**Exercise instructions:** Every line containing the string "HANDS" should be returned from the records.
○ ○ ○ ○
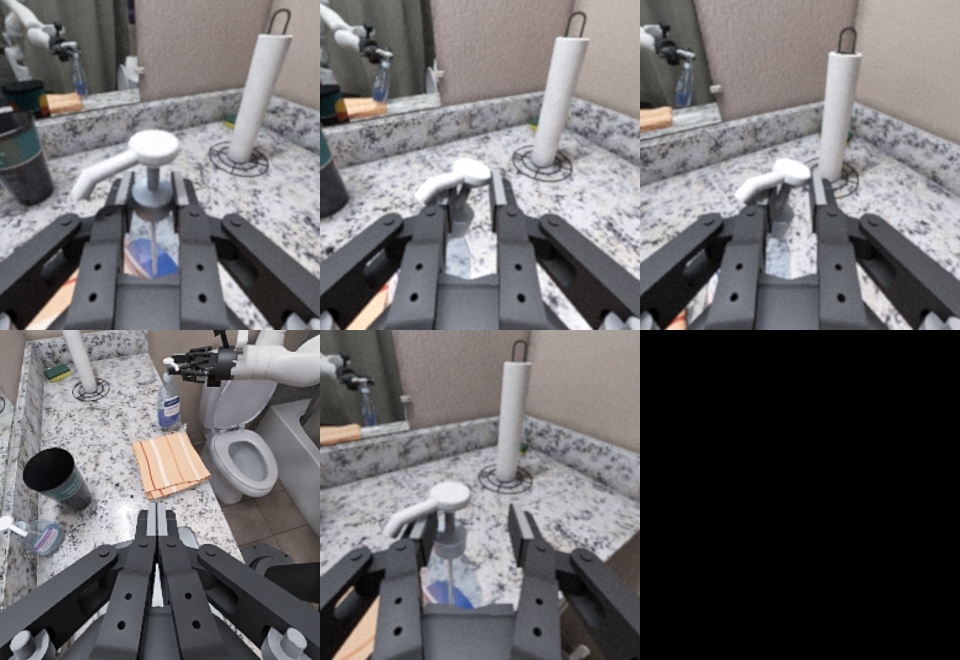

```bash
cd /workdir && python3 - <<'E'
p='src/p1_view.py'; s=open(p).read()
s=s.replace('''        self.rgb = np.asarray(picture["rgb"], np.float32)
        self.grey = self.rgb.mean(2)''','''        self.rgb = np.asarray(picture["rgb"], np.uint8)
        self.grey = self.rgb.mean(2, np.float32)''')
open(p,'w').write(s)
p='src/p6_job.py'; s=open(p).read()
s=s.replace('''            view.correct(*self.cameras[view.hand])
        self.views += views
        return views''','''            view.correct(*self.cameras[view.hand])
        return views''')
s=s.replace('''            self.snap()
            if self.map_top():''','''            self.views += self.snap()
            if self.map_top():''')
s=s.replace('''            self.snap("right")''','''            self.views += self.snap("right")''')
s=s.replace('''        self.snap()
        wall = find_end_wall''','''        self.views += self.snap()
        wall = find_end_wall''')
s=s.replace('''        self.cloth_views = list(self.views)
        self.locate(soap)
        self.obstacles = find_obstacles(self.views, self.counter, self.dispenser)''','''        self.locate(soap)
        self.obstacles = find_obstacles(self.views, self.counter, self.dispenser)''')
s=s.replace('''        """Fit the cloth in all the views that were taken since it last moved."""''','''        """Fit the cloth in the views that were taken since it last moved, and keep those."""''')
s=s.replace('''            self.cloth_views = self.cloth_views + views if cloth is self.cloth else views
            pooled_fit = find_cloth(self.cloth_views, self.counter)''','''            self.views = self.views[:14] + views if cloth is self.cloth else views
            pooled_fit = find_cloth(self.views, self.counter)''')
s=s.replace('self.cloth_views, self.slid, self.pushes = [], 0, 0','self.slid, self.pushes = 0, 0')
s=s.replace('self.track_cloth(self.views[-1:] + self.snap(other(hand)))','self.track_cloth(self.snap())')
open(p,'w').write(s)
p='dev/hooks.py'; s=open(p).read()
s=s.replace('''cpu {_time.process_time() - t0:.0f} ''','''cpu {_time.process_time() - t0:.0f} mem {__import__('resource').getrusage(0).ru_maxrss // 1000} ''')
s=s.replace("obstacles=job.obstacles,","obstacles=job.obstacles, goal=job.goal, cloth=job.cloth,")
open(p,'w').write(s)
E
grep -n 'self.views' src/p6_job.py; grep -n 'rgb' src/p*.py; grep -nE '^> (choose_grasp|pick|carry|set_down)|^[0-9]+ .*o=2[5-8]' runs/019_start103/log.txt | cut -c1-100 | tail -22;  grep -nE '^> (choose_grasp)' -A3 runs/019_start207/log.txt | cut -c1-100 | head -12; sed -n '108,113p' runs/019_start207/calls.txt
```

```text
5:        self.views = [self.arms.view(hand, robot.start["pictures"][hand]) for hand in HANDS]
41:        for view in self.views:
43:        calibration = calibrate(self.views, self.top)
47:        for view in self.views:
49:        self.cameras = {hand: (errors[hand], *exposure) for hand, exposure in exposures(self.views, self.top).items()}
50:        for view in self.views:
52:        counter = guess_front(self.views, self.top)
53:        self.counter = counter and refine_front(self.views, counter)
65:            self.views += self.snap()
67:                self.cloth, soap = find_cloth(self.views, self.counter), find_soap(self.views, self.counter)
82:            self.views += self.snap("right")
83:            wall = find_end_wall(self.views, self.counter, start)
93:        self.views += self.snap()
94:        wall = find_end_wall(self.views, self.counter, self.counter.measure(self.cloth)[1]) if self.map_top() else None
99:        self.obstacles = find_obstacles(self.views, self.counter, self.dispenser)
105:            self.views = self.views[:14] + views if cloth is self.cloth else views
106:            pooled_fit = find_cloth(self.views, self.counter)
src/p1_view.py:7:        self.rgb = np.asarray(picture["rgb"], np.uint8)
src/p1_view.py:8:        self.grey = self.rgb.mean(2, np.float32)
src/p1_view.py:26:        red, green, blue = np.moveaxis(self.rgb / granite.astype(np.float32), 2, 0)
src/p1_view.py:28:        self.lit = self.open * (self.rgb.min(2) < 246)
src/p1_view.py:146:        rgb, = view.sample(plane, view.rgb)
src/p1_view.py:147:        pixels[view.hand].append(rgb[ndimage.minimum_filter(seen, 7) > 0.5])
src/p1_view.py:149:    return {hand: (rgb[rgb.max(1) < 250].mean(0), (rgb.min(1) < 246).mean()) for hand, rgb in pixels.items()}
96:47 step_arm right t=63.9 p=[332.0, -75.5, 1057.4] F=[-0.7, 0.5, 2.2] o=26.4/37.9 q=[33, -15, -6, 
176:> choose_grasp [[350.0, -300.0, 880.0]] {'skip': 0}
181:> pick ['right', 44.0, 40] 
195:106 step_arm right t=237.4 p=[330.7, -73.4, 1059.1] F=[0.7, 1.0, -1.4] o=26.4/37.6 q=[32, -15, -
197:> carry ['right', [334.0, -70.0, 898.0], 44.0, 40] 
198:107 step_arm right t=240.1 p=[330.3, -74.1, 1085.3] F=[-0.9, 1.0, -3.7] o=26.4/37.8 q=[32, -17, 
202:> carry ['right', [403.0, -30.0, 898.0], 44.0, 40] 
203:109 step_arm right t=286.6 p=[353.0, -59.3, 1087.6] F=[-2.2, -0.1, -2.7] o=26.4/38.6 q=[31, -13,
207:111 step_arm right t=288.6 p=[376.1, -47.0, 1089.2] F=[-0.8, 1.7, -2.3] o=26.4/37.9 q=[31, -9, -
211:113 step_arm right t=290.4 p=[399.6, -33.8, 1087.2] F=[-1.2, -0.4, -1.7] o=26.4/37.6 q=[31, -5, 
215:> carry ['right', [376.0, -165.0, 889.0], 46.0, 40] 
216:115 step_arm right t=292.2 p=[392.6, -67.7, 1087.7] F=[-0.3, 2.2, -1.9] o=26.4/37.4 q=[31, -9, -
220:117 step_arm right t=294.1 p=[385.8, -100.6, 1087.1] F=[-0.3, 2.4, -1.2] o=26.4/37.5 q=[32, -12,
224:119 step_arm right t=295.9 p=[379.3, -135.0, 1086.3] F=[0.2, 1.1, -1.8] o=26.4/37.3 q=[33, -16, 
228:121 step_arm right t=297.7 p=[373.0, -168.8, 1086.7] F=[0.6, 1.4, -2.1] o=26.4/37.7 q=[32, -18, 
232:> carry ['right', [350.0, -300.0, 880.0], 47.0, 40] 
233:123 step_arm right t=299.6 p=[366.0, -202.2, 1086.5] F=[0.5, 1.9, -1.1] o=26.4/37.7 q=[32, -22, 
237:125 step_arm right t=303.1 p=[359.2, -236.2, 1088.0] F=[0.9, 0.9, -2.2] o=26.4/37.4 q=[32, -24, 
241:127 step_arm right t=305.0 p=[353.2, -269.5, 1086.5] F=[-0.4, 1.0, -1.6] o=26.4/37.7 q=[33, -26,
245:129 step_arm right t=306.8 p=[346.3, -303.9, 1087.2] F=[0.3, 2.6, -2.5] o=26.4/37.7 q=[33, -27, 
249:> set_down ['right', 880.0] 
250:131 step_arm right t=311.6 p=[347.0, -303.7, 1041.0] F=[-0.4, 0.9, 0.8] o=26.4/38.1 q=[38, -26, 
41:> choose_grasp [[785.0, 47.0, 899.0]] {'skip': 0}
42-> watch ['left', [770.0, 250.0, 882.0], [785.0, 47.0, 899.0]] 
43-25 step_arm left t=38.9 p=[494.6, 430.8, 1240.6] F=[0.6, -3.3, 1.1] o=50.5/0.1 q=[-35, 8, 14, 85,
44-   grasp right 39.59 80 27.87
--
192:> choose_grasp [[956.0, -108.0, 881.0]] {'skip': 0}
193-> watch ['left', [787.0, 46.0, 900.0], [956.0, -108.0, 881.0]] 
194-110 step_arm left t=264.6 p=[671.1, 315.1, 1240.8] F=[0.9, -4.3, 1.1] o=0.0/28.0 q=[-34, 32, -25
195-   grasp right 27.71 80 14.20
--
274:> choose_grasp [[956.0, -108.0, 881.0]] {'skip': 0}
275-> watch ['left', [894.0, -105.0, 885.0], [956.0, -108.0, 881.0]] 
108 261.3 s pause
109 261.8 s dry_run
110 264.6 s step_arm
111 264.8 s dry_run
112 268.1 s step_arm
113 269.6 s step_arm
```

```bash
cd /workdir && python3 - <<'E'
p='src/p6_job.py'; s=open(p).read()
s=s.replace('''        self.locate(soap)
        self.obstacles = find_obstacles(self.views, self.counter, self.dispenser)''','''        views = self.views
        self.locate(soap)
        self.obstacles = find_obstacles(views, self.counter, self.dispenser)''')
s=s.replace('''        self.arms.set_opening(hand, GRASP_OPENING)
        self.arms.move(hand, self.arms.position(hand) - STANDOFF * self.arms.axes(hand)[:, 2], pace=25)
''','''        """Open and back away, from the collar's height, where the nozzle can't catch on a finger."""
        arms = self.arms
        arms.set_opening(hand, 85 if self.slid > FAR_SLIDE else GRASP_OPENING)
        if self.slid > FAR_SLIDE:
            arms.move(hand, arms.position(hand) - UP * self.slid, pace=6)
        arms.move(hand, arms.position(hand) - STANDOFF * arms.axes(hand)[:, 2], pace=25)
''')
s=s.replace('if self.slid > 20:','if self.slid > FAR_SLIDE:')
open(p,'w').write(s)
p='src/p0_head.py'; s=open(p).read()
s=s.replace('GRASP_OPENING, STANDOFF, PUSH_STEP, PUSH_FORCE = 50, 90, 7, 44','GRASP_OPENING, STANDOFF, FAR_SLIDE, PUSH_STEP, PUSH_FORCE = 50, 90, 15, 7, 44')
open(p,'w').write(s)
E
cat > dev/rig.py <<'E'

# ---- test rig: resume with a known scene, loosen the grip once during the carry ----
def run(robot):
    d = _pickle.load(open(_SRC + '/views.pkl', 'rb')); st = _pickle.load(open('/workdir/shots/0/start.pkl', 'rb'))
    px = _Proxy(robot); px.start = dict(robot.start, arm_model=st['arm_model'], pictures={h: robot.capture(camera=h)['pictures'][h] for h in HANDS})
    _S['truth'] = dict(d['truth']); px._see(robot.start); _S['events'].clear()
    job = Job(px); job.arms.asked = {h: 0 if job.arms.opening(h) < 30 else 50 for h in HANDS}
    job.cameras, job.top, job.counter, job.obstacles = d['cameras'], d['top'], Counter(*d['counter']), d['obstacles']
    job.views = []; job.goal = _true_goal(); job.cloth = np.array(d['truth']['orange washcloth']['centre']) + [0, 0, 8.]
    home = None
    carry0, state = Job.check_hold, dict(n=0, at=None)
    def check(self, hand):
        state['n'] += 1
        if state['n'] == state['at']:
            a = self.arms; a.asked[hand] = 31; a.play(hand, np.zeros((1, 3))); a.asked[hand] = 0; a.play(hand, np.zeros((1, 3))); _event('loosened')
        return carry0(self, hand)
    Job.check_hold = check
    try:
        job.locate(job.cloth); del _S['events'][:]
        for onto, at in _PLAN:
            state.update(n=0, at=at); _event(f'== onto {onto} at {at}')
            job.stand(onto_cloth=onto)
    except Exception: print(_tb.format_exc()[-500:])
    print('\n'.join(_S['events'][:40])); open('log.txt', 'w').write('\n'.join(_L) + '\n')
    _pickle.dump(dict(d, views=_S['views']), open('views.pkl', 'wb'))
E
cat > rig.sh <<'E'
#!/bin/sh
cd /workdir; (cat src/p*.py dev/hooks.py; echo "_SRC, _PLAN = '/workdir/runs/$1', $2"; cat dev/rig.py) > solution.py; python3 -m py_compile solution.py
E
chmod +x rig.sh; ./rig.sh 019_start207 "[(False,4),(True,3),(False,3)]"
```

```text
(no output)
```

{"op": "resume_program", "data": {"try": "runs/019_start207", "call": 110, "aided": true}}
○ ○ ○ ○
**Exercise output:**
5:        self.views = [self.arms.view(hand, robot.start["pictures"][hand]) for hand in HANDS]
    px = _Proxy(robot); px.start = dict(robot.start, arm_model=st['arm_model'], pictures={h: robot.capture(camera=h)['pictures'][h] for h in HANDS})
    job = Job(px); job.arms.asked = {h: 0 if job.arms.opening(h) < 30 else 50 for h in HANDS}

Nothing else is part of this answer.